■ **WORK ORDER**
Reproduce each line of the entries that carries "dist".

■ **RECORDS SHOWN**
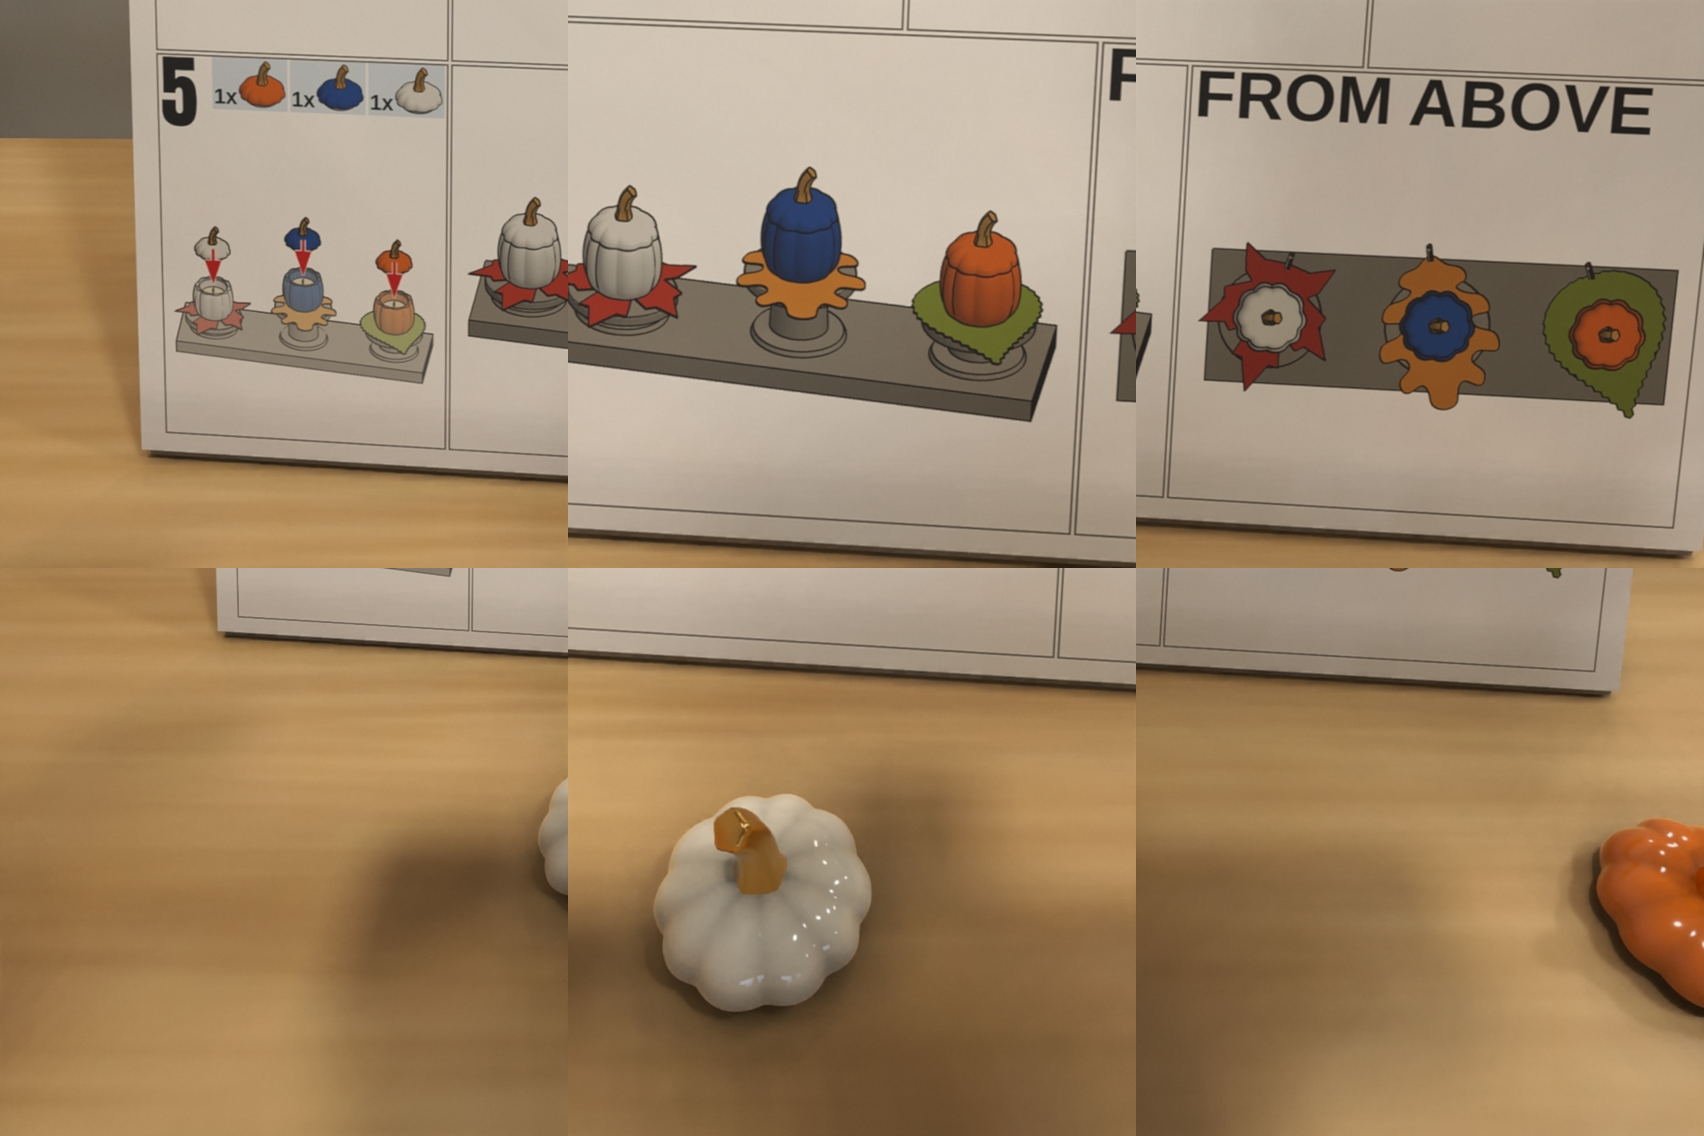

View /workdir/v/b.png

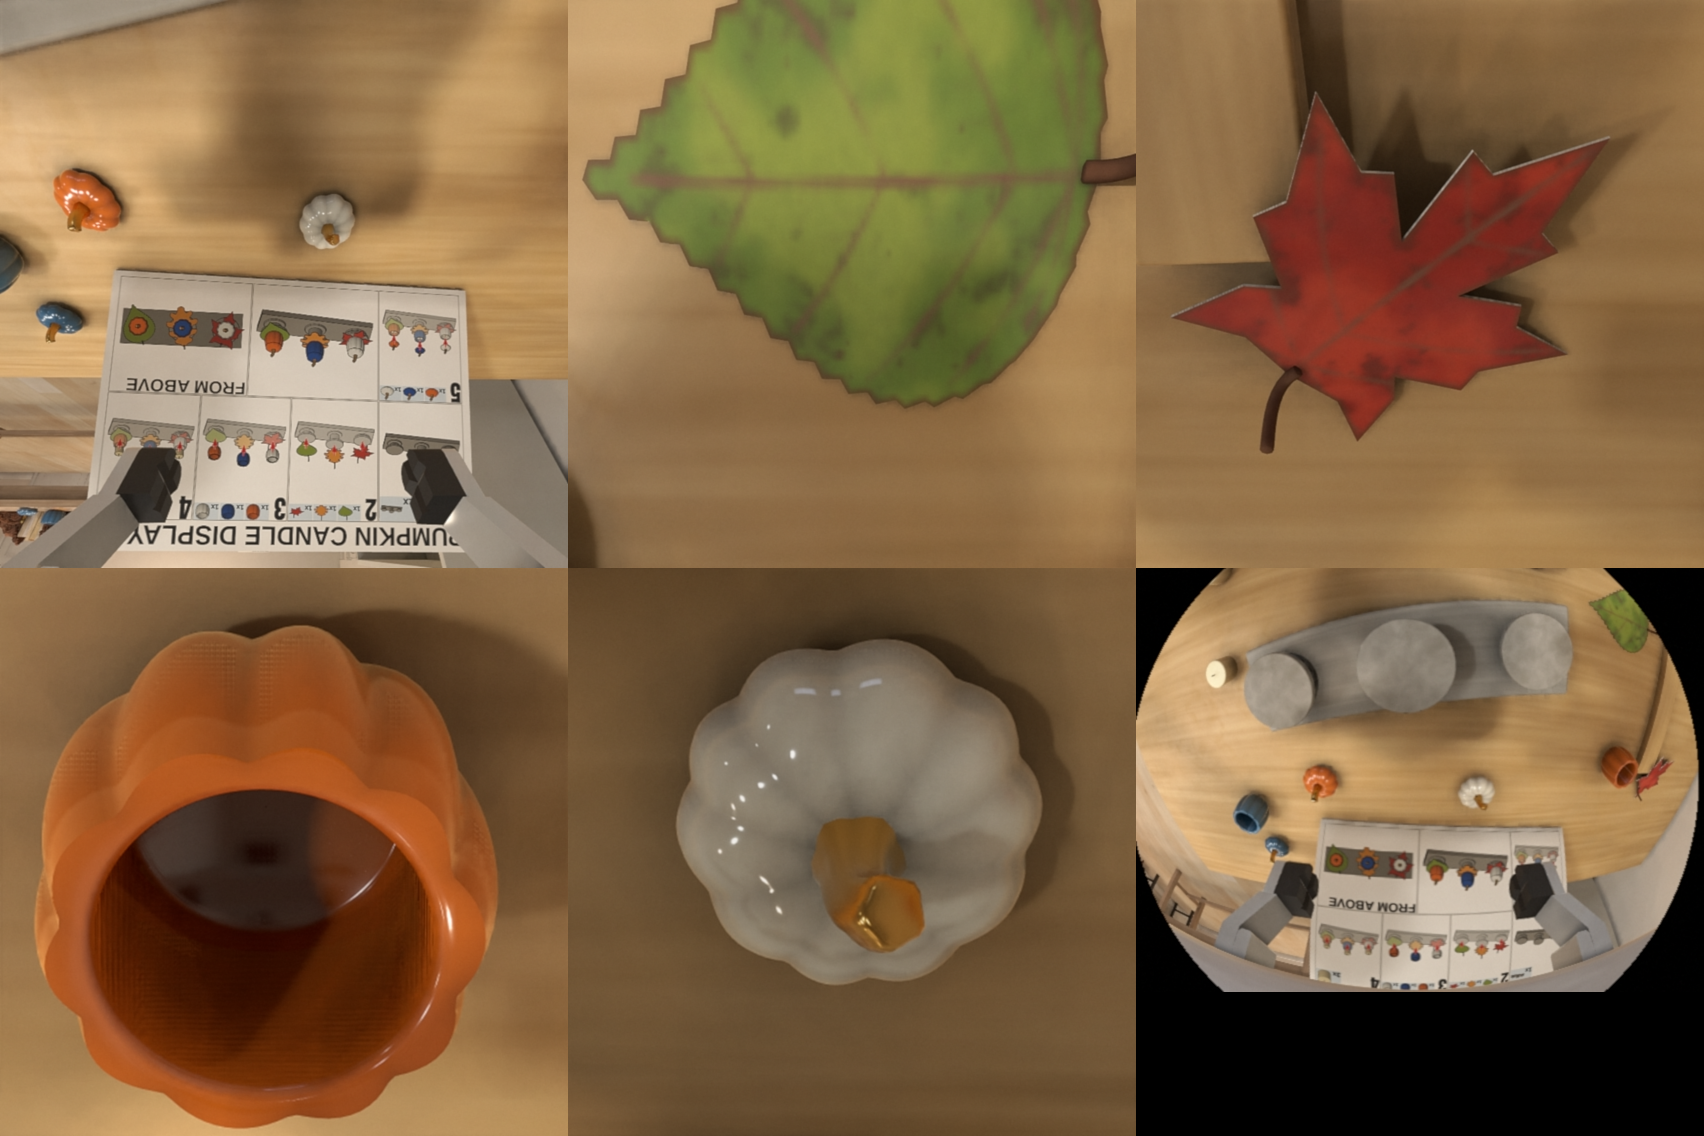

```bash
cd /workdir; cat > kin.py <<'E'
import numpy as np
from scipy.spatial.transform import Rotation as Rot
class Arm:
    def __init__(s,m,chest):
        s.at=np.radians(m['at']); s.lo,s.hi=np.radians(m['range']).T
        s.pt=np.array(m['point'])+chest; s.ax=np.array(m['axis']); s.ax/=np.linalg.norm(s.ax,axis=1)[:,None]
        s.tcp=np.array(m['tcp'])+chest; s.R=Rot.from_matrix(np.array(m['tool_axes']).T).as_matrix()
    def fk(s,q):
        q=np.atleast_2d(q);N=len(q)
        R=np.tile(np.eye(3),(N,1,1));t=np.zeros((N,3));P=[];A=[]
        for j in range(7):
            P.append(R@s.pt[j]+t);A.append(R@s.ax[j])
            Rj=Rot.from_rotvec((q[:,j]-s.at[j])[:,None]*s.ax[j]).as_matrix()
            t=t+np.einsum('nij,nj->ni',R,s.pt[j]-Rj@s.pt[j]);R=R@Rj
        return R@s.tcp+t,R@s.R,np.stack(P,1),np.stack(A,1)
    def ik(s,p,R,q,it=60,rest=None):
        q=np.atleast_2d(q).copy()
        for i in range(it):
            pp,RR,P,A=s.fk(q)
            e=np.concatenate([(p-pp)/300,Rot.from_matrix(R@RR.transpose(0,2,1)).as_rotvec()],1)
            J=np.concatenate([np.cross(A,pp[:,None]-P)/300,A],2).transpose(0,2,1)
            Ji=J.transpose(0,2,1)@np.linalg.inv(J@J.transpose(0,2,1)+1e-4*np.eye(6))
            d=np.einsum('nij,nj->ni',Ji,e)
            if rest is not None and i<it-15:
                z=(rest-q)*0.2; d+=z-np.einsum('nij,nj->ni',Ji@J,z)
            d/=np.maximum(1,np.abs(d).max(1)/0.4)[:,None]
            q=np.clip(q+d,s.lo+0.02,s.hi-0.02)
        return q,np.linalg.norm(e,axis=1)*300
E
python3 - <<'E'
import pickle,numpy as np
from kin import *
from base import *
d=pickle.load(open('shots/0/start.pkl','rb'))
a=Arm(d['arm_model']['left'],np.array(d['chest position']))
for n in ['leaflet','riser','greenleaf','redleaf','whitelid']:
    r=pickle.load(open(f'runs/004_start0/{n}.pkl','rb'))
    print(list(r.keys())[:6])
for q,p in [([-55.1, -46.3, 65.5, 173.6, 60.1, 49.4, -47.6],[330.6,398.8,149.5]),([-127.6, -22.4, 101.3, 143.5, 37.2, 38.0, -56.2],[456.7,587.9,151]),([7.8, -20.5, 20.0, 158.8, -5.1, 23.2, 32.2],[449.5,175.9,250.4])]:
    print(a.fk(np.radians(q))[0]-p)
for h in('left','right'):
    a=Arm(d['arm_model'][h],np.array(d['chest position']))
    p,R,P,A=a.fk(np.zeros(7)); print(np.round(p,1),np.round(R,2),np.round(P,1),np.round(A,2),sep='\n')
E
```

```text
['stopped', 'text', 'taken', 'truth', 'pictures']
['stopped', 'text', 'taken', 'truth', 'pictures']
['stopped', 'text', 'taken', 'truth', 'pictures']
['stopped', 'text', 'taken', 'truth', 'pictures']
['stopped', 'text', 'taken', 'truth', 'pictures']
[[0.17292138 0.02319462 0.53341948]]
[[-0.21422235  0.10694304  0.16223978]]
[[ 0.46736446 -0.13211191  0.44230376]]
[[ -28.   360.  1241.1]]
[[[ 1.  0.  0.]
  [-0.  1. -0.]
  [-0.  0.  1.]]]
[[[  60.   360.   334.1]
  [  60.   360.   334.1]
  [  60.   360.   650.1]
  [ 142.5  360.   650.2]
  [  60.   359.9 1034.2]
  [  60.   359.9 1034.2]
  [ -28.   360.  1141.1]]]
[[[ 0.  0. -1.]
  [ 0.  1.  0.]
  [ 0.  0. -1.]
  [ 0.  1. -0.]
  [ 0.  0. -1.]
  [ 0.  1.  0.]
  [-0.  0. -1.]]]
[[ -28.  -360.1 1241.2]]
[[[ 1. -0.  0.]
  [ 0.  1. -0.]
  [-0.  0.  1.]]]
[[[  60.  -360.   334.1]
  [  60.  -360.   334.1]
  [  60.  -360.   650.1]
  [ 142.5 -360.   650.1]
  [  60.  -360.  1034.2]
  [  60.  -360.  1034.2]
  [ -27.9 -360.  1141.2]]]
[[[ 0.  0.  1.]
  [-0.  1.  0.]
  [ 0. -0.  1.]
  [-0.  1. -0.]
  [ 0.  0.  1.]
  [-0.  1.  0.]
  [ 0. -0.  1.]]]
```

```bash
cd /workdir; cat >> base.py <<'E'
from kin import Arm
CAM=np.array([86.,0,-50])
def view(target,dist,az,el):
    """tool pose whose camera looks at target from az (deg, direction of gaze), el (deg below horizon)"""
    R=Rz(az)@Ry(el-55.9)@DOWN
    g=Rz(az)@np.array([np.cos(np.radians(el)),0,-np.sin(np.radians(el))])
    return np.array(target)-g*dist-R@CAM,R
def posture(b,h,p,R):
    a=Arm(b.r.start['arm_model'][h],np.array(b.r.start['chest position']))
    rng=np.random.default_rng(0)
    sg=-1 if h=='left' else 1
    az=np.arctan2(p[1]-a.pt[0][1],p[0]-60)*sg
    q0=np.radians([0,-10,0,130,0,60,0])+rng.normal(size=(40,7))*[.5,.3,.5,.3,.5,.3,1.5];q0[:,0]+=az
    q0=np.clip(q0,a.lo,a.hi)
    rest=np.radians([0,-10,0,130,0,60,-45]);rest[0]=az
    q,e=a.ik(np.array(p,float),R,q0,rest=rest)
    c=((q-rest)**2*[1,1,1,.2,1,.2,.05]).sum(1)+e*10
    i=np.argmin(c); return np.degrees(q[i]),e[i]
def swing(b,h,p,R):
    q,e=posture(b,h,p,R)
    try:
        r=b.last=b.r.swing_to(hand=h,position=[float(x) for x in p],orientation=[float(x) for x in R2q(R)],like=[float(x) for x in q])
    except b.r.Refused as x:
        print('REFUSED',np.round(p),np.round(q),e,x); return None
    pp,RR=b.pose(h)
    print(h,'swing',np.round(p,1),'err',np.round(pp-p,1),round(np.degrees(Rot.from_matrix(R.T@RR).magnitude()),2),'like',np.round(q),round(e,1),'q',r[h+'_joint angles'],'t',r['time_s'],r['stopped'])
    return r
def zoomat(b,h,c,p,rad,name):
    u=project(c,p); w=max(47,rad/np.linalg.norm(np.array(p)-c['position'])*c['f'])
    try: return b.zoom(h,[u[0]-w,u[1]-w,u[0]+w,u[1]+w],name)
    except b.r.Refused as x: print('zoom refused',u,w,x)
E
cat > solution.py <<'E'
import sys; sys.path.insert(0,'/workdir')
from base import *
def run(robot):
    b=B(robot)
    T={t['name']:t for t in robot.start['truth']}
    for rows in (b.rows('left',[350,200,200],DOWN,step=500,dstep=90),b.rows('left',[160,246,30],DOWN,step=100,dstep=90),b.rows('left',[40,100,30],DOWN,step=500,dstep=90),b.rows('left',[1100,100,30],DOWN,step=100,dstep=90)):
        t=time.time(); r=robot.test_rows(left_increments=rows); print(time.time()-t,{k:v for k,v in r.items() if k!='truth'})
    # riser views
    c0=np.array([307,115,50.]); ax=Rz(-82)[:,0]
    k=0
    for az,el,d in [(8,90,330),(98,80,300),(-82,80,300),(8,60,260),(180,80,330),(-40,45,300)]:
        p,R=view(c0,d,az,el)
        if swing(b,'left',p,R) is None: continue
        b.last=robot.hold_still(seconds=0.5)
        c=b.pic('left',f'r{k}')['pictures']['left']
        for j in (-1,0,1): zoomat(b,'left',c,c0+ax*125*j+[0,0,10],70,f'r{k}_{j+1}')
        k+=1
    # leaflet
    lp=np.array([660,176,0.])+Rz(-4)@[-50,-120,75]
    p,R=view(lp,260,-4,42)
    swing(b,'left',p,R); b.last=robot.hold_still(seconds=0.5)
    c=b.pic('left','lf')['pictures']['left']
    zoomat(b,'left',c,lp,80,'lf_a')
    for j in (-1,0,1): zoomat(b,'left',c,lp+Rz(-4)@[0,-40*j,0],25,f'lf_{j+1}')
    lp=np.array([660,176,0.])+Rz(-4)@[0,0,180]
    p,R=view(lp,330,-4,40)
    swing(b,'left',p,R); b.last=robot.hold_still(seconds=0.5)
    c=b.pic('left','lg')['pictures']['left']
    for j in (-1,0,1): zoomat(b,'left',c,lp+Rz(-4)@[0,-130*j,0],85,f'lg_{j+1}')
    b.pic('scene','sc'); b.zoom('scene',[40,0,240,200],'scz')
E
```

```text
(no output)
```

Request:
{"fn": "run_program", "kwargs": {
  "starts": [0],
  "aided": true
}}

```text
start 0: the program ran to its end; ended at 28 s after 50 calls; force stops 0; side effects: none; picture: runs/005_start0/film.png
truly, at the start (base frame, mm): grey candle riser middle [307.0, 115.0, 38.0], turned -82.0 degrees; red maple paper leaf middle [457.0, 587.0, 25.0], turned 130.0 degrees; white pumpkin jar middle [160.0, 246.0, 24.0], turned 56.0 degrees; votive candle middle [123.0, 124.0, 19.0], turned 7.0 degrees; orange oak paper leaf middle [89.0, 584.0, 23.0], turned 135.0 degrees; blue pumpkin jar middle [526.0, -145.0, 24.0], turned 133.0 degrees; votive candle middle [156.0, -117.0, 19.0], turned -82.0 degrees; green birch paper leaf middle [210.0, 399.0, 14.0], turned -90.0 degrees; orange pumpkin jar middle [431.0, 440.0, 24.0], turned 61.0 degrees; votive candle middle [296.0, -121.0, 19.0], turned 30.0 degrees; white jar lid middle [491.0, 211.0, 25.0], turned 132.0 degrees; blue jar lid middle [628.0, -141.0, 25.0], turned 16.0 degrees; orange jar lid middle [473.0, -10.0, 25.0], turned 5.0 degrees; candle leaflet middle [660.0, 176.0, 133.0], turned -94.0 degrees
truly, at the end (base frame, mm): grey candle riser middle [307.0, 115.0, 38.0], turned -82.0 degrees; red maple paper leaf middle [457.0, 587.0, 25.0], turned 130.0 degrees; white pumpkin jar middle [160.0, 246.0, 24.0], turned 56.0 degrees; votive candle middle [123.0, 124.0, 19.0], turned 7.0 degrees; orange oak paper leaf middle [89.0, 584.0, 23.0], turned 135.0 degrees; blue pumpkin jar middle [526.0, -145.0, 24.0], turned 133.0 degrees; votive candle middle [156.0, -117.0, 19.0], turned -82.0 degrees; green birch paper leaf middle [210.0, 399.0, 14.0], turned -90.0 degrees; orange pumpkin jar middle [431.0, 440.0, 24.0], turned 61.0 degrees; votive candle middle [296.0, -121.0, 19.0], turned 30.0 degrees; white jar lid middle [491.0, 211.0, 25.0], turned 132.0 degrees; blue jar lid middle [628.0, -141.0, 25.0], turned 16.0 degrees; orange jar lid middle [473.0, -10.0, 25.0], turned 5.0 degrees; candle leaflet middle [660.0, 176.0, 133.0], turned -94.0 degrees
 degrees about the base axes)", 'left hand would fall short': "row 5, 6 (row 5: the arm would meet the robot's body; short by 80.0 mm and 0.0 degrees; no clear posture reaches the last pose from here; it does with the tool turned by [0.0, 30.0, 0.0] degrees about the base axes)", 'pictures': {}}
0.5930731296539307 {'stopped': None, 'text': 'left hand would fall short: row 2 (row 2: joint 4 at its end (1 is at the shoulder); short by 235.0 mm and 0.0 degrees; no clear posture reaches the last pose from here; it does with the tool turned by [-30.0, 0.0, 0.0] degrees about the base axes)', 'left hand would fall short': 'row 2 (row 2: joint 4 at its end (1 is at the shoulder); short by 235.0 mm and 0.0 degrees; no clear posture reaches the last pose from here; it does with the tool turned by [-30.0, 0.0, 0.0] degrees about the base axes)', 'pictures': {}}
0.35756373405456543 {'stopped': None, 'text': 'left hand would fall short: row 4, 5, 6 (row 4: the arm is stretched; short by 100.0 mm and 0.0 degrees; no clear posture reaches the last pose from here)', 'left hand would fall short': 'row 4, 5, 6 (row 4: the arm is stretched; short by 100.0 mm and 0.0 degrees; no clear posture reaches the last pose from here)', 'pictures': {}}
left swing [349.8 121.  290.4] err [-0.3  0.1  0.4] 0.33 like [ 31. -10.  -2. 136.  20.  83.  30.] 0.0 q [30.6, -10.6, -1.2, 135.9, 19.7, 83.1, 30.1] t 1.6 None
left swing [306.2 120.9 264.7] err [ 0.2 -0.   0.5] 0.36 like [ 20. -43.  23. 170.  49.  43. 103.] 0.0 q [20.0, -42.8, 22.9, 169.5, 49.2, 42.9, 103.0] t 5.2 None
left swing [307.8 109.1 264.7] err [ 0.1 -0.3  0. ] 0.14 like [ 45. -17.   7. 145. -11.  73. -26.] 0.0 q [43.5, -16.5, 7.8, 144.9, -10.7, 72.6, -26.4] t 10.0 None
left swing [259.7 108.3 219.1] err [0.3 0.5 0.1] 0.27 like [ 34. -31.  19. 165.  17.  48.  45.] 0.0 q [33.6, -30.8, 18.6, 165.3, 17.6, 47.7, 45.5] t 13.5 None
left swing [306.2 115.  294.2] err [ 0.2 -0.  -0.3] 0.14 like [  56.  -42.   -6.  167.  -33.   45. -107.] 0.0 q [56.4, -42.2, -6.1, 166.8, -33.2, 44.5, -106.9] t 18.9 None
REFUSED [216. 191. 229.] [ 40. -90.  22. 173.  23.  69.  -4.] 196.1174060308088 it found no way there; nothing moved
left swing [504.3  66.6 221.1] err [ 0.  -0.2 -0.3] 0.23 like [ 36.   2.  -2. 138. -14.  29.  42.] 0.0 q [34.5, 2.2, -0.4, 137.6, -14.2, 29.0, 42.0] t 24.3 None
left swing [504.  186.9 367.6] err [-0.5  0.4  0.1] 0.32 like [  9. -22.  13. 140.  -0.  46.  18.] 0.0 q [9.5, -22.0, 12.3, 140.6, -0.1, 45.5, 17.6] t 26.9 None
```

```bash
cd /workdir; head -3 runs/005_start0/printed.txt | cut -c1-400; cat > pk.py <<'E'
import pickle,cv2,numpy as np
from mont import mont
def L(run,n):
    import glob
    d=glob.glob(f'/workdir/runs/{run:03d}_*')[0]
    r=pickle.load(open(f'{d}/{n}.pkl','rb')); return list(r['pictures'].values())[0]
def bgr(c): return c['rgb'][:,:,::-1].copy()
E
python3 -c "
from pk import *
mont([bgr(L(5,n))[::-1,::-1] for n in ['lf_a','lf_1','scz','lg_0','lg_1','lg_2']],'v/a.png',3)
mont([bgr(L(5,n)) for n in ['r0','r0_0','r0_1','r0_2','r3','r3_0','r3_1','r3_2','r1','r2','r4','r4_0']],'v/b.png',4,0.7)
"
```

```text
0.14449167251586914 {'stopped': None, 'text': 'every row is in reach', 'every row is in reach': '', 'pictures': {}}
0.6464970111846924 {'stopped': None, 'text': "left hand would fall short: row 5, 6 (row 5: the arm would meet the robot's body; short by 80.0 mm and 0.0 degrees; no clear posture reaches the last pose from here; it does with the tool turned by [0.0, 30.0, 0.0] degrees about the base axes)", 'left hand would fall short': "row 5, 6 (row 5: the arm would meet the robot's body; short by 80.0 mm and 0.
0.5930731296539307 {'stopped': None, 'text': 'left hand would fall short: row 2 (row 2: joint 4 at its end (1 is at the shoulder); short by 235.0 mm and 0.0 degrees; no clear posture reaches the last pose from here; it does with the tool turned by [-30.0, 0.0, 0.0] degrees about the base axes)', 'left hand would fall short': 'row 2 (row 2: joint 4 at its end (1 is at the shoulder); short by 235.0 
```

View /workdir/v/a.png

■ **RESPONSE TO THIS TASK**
def view(target,dist,az,el):
    return np.array(target)-g*dist-R@CAM,R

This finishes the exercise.